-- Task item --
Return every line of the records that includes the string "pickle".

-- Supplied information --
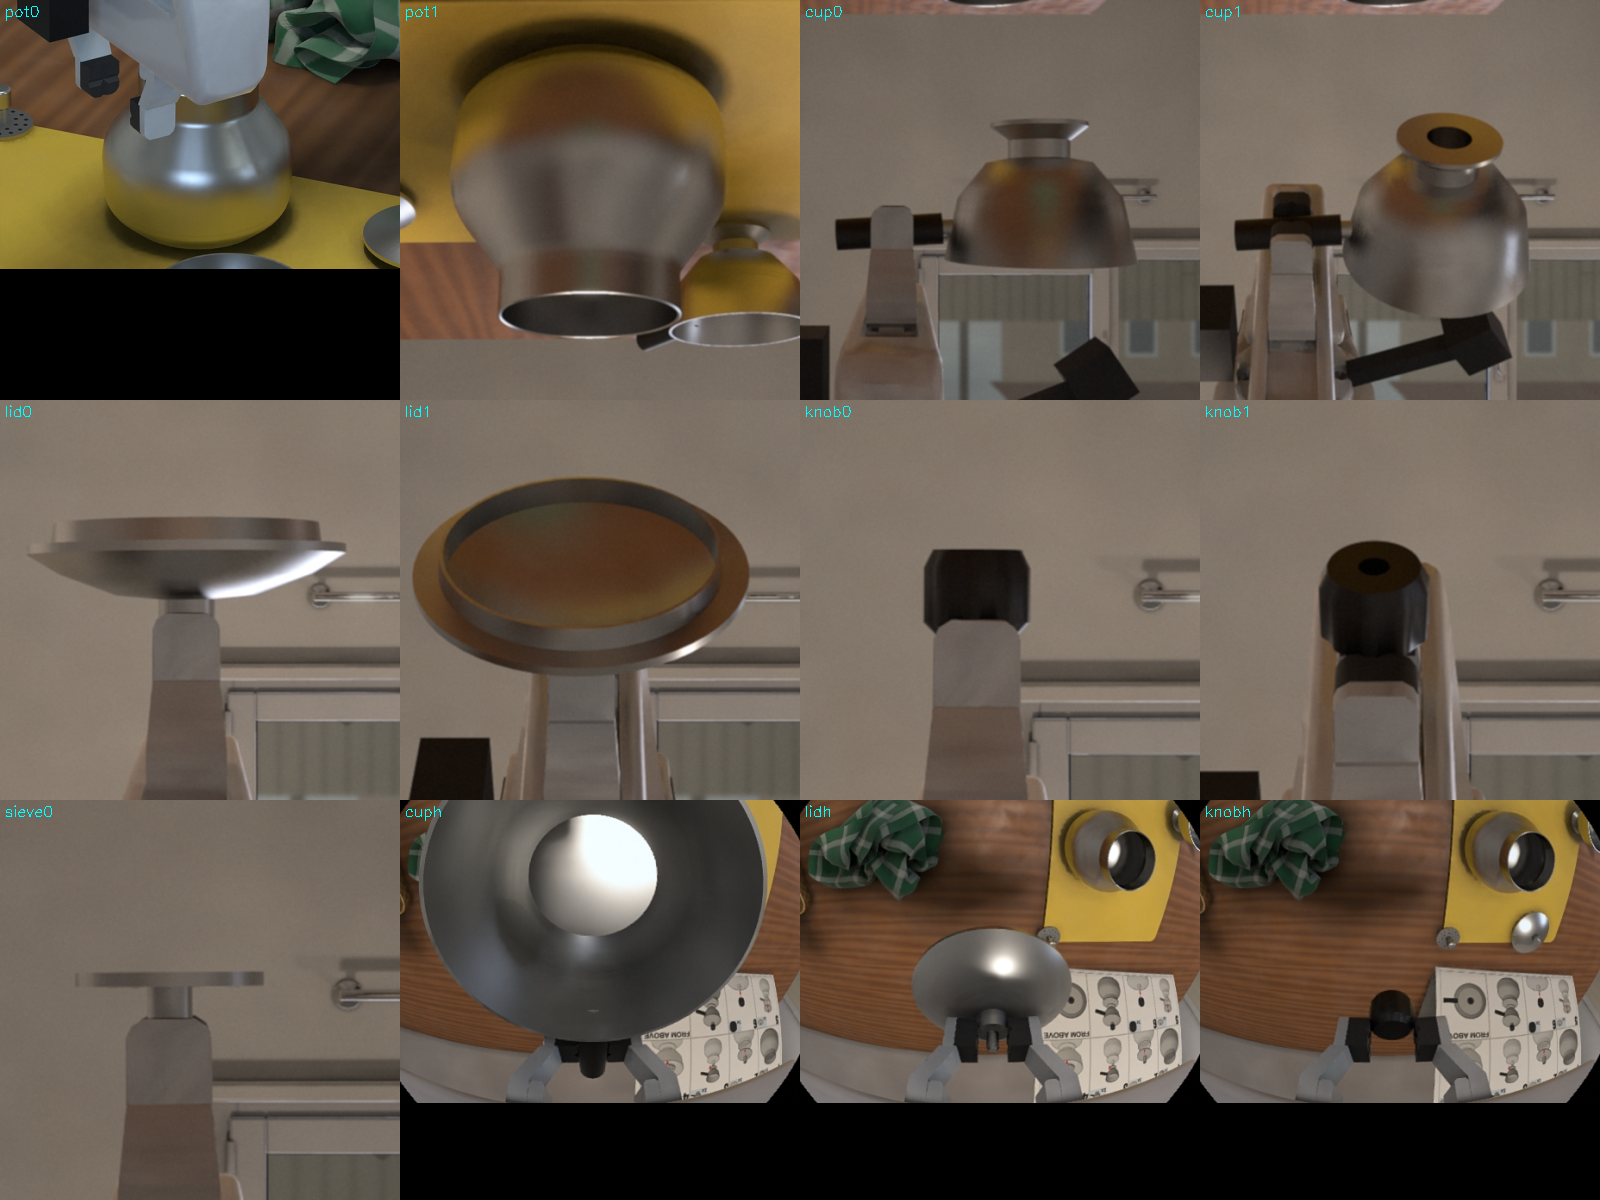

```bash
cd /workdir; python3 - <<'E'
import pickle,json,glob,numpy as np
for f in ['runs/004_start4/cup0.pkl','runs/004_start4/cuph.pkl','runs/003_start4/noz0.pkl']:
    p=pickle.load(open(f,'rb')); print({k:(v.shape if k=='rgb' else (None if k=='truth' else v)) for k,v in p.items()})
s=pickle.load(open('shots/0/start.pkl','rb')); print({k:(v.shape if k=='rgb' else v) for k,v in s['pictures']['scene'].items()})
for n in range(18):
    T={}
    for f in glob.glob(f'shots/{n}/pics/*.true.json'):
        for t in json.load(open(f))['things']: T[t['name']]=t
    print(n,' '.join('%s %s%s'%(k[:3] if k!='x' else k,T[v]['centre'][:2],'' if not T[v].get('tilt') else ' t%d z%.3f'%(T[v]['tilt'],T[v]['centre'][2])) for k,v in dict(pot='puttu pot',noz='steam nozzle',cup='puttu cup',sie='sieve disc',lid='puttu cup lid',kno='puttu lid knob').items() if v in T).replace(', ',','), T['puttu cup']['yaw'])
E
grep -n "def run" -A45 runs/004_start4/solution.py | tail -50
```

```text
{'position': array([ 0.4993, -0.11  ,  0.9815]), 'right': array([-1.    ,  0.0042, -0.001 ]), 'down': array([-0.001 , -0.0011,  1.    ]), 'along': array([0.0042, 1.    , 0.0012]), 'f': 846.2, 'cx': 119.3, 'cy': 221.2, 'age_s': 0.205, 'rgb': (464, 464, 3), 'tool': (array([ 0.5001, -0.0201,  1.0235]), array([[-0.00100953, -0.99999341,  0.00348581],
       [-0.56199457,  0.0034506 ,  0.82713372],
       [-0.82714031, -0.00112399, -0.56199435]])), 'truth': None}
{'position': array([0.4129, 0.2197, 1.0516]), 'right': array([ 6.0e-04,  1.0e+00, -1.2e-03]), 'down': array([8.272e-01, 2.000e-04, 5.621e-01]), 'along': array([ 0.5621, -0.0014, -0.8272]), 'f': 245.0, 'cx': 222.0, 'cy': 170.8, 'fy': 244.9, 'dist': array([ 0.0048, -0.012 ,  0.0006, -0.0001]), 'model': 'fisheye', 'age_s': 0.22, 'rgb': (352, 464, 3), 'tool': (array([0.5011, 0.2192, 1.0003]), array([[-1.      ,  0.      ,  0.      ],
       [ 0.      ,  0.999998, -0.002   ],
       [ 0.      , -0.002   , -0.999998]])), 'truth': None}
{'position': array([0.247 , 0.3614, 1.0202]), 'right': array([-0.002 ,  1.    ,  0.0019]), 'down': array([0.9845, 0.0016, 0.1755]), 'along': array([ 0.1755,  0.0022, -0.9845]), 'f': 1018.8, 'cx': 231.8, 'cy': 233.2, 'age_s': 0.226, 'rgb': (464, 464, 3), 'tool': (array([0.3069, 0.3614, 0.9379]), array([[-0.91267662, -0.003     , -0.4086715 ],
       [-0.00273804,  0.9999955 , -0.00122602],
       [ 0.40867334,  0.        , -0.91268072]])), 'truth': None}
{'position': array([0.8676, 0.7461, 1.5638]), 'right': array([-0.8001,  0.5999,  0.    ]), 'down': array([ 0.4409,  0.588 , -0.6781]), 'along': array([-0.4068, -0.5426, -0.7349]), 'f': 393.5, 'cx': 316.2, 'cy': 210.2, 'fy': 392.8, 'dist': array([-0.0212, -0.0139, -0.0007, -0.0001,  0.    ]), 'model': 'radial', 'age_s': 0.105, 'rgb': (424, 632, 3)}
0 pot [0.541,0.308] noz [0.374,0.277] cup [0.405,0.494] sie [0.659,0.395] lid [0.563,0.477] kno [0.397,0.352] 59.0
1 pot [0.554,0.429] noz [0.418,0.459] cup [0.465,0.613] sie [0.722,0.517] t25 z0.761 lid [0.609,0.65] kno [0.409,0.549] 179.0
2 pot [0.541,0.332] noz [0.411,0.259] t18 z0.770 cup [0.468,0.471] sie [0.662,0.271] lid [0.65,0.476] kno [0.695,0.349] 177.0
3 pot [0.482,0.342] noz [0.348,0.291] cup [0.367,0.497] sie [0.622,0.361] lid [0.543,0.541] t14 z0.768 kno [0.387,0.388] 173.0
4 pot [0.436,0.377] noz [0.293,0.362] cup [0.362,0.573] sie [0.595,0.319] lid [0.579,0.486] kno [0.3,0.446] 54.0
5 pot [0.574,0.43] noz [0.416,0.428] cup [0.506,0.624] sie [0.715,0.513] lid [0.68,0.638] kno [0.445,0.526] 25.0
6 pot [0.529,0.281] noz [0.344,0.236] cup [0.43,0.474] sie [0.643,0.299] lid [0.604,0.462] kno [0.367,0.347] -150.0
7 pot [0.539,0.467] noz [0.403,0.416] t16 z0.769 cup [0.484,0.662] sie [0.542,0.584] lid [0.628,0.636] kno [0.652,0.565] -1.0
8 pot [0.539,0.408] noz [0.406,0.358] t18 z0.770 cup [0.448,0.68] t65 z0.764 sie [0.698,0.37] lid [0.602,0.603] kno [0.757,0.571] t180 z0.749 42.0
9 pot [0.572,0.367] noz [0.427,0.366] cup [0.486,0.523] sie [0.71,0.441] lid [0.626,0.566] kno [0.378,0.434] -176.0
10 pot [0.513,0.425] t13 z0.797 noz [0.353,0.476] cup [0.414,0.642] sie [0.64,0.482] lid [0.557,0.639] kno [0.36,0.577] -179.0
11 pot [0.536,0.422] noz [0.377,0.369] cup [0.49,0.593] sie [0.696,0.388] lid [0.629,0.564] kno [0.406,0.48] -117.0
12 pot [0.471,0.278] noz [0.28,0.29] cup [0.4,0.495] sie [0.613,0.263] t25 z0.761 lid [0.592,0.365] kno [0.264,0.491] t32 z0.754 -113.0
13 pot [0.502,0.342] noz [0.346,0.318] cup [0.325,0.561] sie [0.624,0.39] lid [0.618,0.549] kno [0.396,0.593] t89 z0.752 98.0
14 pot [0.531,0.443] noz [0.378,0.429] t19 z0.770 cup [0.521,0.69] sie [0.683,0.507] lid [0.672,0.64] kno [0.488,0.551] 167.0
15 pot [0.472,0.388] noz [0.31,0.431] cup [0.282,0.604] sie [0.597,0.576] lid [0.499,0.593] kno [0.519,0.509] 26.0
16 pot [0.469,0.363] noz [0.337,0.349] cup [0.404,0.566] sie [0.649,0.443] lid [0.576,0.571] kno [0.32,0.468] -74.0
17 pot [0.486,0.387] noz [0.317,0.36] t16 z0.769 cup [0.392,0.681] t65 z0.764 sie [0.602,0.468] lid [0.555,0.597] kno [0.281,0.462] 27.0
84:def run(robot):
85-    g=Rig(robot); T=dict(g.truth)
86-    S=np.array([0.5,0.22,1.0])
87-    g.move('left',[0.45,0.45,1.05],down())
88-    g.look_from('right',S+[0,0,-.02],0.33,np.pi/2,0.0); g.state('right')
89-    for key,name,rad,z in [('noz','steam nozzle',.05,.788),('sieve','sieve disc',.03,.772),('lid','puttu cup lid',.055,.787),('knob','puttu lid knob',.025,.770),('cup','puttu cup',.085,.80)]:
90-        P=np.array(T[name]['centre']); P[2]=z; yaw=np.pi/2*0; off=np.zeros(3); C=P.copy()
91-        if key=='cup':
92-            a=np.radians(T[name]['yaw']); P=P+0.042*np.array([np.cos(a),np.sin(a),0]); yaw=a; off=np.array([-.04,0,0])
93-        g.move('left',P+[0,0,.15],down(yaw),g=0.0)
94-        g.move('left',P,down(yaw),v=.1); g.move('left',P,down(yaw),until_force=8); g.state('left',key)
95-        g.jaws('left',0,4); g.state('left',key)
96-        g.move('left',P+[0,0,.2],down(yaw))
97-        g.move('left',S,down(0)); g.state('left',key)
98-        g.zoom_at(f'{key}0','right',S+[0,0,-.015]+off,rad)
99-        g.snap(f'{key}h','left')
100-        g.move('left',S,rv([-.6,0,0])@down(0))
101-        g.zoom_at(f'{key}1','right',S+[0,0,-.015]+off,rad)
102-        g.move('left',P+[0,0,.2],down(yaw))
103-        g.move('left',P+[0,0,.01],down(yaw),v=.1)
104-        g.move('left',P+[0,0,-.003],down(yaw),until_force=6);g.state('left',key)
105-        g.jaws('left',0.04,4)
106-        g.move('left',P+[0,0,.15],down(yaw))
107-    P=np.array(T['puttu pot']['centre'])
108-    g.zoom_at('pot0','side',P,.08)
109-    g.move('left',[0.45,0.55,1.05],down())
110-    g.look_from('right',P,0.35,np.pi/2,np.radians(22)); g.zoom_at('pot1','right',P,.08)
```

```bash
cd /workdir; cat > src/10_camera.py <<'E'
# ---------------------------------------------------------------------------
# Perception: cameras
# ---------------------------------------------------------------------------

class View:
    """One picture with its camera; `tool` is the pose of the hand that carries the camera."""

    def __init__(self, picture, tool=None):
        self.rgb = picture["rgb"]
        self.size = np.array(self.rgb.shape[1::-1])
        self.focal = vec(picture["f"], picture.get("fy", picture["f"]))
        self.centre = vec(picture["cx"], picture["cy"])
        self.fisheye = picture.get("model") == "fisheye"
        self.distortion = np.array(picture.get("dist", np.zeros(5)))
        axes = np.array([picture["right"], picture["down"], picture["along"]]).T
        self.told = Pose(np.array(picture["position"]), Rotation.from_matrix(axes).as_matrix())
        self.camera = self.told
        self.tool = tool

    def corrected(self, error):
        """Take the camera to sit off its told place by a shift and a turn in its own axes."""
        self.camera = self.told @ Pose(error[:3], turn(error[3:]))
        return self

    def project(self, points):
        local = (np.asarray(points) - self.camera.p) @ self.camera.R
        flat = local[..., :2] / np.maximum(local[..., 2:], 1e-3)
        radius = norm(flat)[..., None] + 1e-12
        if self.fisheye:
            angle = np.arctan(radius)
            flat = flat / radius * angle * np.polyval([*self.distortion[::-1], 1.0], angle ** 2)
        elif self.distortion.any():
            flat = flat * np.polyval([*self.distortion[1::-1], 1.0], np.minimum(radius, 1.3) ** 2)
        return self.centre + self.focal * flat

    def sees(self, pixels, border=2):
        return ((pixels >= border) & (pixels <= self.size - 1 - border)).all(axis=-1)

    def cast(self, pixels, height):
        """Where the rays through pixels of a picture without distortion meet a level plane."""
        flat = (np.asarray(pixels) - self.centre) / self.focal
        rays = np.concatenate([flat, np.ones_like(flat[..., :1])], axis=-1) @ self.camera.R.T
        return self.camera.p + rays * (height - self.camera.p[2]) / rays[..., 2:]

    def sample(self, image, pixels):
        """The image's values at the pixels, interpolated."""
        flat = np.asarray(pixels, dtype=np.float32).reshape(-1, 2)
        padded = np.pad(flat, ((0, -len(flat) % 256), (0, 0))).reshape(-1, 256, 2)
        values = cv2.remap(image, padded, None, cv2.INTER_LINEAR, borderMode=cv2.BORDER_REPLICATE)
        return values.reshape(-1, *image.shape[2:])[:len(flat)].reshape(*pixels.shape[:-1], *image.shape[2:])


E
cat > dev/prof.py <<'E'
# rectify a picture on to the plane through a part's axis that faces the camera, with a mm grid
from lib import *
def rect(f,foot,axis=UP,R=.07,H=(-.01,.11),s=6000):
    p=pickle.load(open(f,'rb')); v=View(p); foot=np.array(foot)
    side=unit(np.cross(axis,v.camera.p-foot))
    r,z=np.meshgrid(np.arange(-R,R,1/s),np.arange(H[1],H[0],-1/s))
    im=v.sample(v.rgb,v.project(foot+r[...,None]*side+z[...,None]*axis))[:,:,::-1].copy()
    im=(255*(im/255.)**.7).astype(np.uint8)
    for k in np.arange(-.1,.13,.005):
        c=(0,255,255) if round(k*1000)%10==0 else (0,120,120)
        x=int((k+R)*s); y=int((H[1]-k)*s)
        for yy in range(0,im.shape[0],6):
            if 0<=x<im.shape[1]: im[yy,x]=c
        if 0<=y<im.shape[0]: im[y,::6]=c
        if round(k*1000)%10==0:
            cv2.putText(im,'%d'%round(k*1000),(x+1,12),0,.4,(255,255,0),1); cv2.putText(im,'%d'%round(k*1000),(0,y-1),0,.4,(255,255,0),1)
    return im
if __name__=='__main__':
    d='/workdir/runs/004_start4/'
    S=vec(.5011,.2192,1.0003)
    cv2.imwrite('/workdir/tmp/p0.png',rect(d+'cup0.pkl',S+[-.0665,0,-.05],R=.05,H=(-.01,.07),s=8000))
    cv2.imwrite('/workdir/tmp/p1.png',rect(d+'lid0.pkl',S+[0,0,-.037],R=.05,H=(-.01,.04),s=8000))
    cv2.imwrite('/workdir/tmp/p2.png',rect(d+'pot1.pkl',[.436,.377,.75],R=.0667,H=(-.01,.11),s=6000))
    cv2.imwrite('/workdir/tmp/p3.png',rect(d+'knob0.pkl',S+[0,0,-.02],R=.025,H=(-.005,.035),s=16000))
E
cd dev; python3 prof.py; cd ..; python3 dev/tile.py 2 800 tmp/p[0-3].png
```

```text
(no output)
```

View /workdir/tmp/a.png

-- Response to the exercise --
import pickle,json,glob,numpy as np
    p=pickle.load(open(f,'rb')); print({k:(v.shape if k=='rgb' else (None if k=='truth' else v)) for k,v in p.items()})
s=pickle.load(open('shots/0/start.pkl','rb')); print({k:(v.shape if k=='rgb' else v) for k,v in s['pictures']['scene'].items()})
    p=pickle.load(open(f,'rb')); v=View(p); foot=np.array(foot)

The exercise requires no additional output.